Thursday, April 1, 2010

The [Non-]Functional [Pancreas] Resume

If you've been keeping up with some of my posts, if you follow my more random tweets on Twitter, or if you're my personal friend on Facebook, you probably know that I have been unfortunately having some issues at work. I am trying my best to look for opportunities and move on to something I am more passionate about. This isn't to say that my current job is doomed, but I feel it doesn't hurt to start looking around just in case things are headed way far south.  I do realize that the last time I was job-hunting, it took about six months to find what I've got now.

Yet the last time I was job-shopping, I was not considering something that most people would see as a "career change". If you check my resume, I appear to be an administrative assistant with creative leanings. I would much prefer to be seen as an entry-level creative, or a creative assistant with helpful administrative skills; however, since 2004, with the exception of one job, my work has been less than creative in nature.

In preparation for attempting a change in my career focus, I've been reading up on a lot of things--how to write cover letters, whether to consider internships, where networking opportunities might lie. I've been trying to write more, and in more place. I've been signing up for freelance writing job lists, trying to gather some clips. My degree is in Communications. I even ordered a copy of my transcript from my college to see if I could gauge where some of my real strengths lie!

(For the nosy:
Public Relations = B-
Organizational Communications = B
Reporting & Newswriting = B
Math for Liberal Studies = C- can see what I'm getting at here.)

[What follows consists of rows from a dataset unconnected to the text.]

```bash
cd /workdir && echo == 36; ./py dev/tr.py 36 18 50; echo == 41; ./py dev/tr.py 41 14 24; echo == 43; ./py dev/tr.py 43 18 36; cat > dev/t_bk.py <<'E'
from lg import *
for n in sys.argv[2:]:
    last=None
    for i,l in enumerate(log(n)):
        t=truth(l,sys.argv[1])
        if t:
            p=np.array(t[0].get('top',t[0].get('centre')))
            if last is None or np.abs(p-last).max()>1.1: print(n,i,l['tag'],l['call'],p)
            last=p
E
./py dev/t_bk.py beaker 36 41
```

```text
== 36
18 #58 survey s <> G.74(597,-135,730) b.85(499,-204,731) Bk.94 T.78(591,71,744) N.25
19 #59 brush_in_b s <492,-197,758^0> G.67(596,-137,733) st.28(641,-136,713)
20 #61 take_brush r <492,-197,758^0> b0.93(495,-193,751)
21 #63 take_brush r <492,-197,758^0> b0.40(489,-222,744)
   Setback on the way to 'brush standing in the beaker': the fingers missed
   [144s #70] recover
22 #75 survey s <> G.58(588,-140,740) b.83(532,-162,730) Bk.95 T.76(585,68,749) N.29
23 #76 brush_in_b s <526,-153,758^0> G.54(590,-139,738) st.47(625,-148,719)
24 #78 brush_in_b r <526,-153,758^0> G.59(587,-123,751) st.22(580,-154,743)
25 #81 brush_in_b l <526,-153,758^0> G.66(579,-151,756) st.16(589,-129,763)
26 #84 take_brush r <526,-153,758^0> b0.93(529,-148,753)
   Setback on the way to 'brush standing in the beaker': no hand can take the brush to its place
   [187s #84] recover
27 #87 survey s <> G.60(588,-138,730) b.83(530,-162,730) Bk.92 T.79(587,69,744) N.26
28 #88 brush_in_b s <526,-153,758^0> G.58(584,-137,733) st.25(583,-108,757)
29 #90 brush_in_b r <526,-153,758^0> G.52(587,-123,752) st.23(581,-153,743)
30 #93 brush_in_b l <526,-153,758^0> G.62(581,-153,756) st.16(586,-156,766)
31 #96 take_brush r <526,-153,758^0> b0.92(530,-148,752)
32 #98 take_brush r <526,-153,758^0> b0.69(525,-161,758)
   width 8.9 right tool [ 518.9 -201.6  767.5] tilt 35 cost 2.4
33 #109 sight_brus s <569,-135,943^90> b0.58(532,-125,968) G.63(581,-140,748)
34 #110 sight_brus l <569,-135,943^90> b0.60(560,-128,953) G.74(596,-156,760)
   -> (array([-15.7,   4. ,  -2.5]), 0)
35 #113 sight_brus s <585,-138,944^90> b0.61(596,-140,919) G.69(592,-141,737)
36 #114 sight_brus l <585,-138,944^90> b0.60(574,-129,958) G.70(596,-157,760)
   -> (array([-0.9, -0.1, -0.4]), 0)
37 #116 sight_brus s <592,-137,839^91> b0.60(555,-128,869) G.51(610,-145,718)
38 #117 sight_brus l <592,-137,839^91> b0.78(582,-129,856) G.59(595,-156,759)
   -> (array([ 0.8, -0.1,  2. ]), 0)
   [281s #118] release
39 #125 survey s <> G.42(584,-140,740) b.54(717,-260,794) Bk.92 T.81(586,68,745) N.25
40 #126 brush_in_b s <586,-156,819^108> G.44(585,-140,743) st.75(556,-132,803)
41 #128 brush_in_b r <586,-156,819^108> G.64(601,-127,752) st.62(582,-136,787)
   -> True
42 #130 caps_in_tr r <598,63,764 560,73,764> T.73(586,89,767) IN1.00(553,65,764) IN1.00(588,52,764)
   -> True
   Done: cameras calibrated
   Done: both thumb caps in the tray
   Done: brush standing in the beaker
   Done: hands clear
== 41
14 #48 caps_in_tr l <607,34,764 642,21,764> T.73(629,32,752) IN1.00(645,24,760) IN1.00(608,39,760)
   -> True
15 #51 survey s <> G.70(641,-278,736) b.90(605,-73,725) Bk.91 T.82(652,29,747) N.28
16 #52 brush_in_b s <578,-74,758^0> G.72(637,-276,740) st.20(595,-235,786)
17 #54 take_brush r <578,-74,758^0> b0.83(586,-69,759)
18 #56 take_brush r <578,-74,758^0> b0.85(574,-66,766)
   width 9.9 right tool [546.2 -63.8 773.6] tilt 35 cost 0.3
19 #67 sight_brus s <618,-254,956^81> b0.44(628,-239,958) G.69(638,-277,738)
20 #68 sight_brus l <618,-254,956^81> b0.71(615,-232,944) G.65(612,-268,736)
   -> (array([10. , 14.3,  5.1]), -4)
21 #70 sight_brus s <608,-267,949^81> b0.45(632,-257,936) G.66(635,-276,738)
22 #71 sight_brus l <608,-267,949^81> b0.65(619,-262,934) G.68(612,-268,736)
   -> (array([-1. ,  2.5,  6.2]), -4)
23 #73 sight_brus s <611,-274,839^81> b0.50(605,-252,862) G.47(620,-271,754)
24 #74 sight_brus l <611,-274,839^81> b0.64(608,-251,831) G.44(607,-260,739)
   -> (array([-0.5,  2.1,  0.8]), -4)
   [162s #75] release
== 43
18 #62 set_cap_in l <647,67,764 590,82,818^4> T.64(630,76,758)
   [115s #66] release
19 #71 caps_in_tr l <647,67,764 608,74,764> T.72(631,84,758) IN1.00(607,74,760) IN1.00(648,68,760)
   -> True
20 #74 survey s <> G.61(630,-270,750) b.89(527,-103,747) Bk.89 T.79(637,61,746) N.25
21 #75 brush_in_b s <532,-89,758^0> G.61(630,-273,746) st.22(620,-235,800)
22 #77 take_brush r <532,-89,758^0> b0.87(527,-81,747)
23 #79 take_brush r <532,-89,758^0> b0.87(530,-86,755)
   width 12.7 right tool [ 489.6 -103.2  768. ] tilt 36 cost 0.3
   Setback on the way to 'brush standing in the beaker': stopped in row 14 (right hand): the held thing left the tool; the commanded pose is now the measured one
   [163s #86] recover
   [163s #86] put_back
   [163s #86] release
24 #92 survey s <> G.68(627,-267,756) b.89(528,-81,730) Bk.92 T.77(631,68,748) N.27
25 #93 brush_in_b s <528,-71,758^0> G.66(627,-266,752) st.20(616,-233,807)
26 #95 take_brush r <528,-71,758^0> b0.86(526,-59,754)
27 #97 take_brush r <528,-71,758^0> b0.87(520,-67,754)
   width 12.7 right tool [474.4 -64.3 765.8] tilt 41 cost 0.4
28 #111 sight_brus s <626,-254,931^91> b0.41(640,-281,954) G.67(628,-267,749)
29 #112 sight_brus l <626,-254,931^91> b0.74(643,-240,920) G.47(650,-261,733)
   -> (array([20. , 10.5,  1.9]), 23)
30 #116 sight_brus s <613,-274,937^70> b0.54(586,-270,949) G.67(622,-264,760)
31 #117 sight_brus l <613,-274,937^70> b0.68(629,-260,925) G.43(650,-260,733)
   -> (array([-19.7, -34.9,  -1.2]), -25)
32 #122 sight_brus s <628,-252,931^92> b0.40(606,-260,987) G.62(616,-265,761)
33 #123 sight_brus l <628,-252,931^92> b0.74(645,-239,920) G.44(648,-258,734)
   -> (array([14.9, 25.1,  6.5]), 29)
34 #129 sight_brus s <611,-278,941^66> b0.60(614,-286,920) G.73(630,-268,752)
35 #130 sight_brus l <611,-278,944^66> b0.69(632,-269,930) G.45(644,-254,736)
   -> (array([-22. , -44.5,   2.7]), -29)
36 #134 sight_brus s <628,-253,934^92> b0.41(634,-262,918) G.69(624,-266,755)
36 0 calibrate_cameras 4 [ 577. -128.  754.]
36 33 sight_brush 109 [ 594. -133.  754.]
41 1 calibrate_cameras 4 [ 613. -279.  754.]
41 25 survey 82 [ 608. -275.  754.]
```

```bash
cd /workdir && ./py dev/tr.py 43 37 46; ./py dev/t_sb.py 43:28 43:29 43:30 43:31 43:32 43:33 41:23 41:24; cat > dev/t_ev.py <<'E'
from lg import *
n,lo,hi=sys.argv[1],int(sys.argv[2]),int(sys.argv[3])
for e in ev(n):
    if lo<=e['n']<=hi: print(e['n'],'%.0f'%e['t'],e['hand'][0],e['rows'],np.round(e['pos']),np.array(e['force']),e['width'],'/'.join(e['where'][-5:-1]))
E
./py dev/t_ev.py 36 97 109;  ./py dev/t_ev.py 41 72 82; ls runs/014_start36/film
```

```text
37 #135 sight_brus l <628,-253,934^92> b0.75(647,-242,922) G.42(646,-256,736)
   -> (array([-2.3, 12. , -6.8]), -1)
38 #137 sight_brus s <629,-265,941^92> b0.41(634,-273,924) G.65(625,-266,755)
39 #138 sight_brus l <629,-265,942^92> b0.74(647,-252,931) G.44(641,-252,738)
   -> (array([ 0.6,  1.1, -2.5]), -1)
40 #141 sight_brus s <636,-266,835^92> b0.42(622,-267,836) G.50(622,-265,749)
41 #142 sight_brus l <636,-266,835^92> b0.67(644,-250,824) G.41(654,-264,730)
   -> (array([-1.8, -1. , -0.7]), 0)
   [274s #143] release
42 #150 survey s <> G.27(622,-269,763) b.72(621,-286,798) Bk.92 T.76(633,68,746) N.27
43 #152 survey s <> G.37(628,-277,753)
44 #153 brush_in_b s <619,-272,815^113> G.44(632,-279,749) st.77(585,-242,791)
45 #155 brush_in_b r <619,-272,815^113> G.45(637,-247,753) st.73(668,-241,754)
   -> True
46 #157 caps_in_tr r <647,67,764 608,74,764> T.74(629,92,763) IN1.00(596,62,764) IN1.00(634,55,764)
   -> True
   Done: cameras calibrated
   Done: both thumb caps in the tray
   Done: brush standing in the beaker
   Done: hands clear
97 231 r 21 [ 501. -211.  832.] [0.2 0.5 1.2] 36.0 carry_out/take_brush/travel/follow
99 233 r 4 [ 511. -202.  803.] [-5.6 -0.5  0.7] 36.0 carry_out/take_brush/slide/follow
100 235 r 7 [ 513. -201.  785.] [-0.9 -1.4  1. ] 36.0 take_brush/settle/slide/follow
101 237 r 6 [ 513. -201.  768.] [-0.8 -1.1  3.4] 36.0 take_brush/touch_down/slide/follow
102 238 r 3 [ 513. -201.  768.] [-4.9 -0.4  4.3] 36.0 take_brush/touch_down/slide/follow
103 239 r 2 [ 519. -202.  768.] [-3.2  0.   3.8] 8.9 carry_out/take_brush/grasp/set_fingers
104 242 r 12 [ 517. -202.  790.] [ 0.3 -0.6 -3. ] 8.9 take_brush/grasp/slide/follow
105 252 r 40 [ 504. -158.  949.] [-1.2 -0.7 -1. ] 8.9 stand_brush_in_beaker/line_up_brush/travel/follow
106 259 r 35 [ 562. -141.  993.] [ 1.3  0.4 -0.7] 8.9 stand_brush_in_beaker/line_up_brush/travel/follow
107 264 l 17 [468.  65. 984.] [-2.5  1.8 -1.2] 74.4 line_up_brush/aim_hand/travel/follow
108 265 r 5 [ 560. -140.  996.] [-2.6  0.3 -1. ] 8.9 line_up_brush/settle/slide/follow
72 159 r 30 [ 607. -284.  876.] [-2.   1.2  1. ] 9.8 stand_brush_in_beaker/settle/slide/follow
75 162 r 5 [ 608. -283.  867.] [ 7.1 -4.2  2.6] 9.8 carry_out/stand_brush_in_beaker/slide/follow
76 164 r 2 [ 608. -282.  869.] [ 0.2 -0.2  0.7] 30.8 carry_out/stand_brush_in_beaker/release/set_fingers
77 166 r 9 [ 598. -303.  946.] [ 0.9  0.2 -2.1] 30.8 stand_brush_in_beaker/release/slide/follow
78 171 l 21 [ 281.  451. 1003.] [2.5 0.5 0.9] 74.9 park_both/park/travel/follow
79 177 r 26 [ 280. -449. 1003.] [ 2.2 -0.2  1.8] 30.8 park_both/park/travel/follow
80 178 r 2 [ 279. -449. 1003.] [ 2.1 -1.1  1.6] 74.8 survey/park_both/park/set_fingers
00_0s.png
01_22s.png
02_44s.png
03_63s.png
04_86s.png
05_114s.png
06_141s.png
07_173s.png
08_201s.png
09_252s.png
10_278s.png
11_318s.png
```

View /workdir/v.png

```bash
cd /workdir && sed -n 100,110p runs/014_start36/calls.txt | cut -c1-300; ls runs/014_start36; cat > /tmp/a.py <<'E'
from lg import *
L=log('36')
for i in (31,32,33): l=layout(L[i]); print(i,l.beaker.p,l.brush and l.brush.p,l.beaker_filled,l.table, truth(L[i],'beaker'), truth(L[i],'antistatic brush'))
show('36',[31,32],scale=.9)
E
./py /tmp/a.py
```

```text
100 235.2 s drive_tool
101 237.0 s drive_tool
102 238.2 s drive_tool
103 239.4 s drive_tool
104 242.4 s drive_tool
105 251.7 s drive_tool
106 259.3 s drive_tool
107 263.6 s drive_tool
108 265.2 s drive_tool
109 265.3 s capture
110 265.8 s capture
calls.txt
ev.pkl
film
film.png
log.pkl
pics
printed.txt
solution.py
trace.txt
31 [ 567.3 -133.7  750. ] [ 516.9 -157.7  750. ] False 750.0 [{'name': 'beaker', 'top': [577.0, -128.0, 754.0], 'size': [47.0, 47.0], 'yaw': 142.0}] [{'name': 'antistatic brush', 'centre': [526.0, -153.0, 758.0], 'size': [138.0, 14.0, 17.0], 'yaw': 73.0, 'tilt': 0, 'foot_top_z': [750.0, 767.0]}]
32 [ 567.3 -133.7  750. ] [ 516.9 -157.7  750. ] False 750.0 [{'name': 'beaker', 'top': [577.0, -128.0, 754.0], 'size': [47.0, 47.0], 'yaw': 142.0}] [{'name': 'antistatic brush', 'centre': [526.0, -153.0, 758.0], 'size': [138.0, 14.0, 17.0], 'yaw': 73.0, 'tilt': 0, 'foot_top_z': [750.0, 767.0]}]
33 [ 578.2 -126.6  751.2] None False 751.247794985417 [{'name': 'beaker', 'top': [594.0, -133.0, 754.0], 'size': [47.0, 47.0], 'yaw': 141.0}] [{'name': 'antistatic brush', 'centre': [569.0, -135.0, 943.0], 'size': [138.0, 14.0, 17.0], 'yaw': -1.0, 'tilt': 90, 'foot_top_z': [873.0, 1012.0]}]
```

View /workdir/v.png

Yet, I stumbled on one thing today which made me scratch my head in curiosity. Something I've never considered before. The Functional Resume. The idea is that you make lists of your transferable skills and/or your essential job functions, whatever you'd like to call them, and let your actual experiences speak for themselves, rather than letting the job titles and times you were employed speak for you. I am considering doing this for myself.

Regardless of the type of resume I choose for myself, I am wondering this: is it wise to include my blogging experience? I mean, a lot of media/marketing/PR-type jobs these days want to know about your social media experience. I'm not sure if I can brag about my 86 Facebook fans or my 337 Twitter followers--God forbid a potential employer be turned off by my oh-so-geeky status updates or my occasionally profanity-laden tweets--but I think it's important for people to know that I'm using these things.

I guess it wouldn't be so bad if I were just an everyday blogger. Somebody writing about their life as an entertaining memoir or writing about nerdy pop-culture or talking about food. Sometimes, I am that blogger, but this blog was founded around living with diabetes. Some people will not even mention diabetes until after they've landed a job. I am thinking the functional resume could be my answer. I do not have to specifically show that the blog I author revolves around diabetes--a potential suitor, er, employer would only need to know that I'm a blogger with a pretty decent following who is into social media platforms. Ta-da! Maybe!

I don't like feeling like I'm lying to potential employers. If I just list "Author--Blog Name Withheld" or something, they are either going to think (a) that's the blog's title, which is dishonest, or (b) I am writing a dirty, kinky, NSFW sex blog.

I am thinking a functional resume could be the answer to my diabetes blog disclosure problem.

How will this all work out? I will hopefully be able to tell you for sure in less than six months. We'll see.